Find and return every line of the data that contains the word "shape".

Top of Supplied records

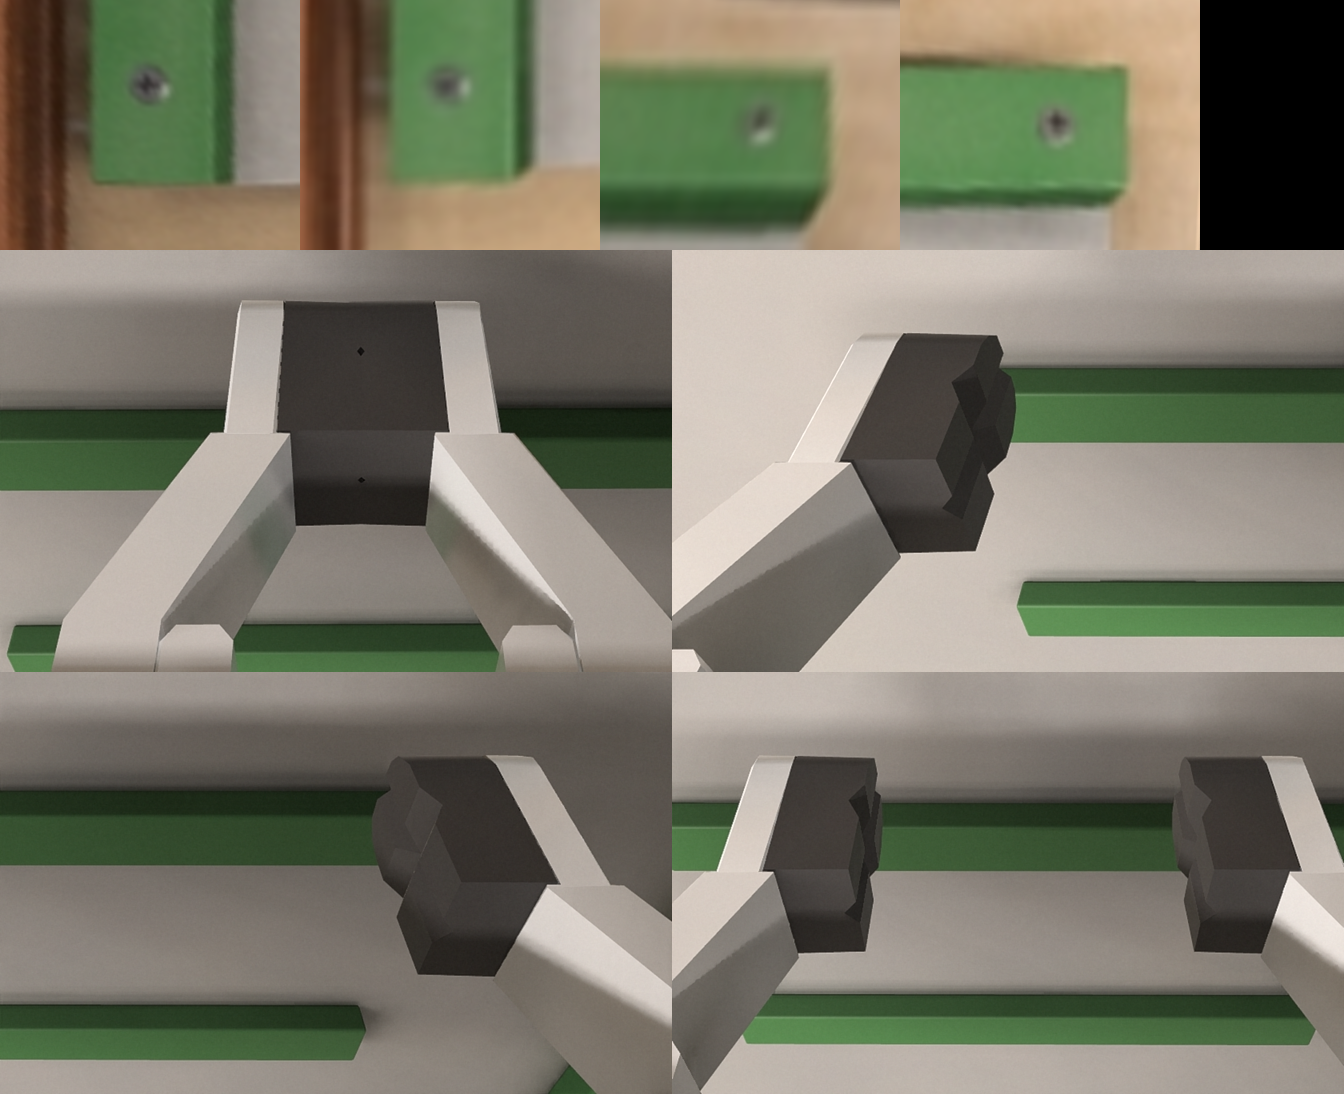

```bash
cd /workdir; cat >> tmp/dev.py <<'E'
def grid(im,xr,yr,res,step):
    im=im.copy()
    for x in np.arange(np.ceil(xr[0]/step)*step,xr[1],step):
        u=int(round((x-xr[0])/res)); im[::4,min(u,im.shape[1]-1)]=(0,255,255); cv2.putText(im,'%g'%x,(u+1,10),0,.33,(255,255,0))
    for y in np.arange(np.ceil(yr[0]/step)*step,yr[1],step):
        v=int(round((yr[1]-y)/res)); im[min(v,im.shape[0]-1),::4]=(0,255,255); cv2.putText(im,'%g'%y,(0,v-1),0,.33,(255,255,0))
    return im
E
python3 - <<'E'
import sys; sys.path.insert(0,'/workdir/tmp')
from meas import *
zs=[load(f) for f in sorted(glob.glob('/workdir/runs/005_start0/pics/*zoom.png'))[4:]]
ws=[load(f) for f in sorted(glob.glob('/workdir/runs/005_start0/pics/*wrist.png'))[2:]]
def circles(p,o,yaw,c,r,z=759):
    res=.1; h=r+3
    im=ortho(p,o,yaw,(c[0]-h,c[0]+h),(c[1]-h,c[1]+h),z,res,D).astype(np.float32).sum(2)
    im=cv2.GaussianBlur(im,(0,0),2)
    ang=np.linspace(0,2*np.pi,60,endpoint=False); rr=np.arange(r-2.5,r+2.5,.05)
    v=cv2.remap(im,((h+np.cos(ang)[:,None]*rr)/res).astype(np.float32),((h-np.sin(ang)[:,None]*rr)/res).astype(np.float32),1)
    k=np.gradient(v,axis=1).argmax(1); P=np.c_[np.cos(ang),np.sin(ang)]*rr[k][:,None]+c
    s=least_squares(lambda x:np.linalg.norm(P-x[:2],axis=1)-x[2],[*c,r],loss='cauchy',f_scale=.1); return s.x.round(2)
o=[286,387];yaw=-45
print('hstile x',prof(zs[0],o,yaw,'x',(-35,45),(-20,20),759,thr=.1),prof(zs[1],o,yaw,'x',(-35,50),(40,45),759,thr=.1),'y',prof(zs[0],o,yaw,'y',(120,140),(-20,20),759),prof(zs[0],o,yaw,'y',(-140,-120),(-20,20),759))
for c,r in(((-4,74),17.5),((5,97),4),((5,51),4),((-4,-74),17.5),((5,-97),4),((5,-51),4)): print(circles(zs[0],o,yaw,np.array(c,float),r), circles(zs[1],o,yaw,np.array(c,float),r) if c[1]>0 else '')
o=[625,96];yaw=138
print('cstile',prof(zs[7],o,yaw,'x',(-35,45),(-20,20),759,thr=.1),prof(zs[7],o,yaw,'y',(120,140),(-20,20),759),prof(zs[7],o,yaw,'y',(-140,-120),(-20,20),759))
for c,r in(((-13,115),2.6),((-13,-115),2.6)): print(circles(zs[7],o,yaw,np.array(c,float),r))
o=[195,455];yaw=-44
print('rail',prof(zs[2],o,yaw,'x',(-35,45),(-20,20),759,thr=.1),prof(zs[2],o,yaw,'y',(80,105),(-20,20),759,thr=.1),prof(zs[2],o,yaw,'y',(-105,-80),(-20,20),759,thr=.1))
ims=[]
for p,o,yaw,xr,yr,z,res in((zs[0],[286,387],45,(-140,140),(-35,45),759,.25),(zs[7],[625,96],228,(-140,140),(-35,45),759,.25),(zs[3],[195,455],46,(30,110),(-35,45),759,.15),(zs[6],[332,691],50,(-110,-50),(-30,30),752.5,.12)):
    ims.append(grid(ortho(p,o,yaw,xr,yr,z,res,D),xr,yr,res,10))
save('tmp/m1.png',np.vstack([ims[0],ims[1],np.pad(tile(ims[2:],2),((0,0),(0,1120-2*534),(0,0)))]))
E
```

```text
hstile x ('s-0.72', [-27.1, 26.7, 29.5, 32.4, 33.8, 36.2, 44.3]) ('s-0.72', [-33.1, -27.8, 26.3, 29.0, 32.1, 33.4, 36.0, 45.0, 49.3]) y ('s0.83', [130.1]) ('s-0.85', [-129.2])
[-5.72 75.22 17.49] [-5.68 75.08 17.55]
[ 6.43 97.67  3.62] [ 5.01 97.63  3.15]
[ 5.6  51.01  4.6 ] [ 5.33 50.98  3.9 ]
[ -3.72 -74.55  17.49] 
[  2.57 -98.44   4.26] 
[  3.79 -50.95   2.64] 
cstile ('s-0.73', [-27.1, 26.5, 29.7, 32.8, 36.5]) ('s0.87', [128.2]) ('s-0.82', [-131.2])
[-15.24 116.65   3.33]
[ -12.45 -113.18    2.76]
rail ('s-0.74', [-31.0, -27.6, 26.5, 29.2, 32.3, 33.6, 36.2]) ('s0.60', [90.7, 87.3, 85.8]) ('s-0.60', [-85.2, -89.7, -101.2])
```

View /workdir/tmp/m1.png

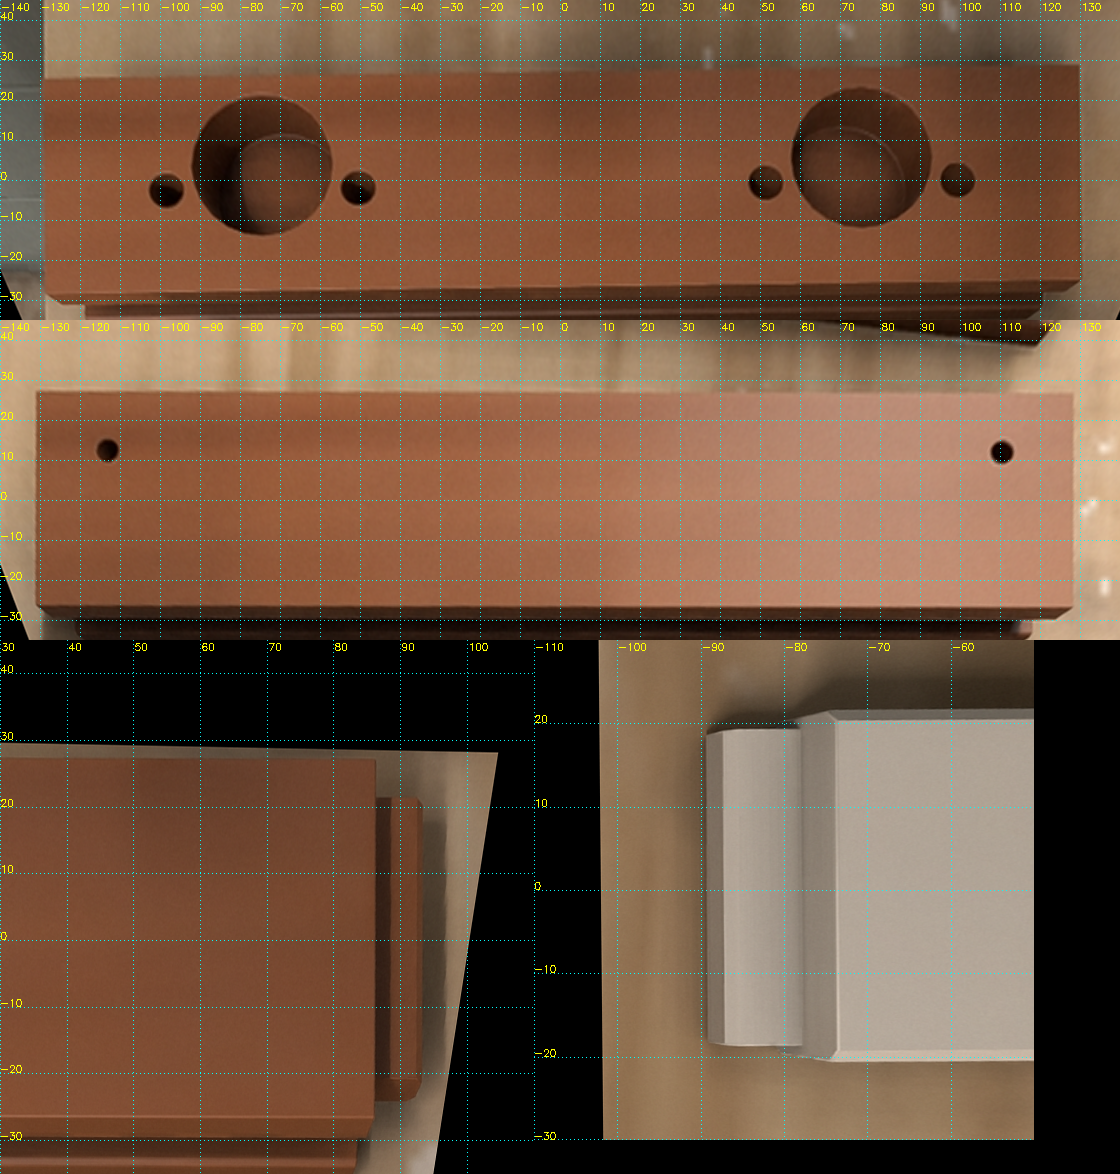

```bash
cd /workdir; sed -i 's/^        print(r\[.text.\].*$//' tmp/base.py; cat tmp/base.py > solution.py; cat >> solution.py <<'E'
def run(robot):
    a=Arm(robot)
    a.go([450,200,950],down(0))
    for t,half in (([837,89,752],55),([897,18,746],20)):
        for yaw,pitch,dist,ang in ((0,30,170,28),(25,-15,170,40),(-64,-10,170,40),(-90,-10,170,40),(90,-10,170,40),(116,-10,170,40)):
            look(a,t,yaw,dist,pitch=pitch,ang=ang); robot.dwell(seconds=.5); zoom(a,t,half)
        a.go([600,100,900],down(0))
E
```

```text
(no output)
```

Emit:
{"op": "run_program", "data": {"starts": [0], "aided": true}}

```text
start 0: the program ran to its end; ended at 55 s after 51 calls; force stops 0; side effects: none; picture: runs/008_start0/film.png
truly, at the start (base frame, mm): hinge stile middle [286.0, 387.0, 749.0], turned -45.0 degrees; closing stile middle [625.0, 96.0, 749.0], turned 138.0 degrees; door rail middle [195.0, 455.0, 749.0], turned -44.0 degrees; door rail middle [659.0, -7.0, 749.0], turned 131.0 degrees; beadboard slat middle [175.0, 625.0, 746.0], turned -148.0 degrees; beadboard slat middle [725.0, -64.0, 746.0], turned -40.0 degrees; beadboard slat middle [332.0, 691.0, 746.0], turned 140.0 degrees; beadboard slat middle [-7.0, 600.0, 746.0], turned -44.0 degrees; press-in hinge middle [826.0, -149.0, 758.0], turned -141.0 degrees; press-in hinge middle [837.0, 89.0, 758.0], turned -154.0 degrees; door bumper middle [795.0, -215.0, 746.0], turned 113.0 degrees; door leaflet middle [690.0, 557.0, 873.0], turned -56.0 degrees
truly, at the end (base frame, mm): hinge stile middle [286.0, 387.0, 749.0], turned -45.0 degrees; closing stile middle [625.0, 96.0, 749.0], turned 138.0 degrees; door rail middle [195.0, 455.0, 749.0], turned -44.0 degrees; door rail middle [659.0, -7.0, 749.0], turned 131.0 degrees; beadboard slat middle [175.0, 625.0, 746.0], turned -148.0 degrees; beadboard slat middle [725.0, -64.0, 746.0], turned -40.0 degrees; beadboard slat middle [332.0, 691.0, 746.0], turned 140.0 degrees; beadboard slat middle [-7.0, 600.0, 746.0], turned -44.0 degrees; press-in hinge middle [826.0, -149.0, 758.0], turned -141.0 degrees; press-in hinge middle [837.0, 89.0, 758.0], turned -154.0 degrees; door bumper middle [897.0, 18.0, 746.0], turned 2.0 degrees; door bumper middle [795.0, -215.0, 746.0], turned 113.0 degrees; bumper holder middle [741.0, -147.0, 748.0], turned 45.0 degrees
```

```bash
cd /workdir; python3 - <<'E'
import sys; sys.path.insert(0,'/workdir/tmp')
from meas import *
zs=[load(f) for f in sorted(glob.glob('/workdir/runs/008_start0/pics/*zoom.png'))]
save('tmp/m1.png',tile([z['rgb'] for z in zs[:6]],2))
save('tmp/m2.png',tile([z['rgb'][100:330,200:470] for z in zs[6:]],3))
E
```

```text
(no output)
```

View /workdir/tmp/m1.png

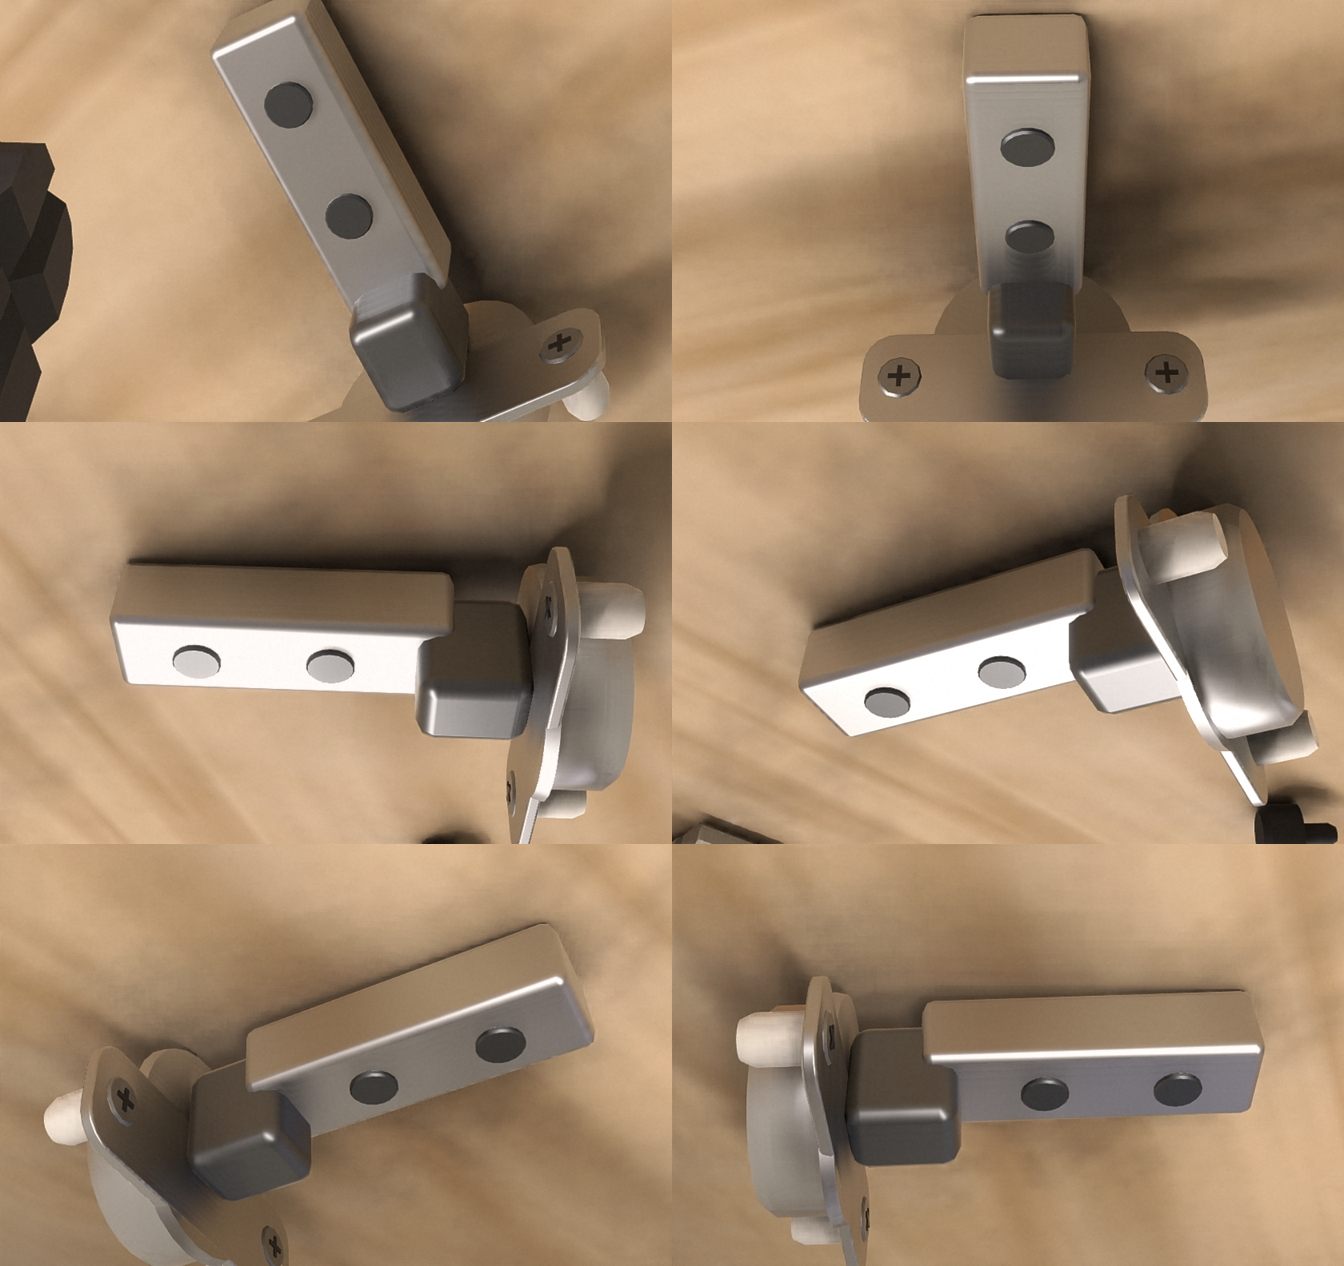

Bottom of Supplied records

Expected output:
        u=int(round((x-xr[0])/res)); im[::4,min(u,im.shape[1]-1)]=(0,255,255); cv2.putText(im,'%g'%x,(u+1,10),0,.33,(255,255,0))
        v=int(round((yr[1]-y)/res)); im[min(v,im.shape[0]-1),::4]=(0,255,255); cv2.putText(im,'%g'%y,(0,v-1),0,.33,(255,255,0))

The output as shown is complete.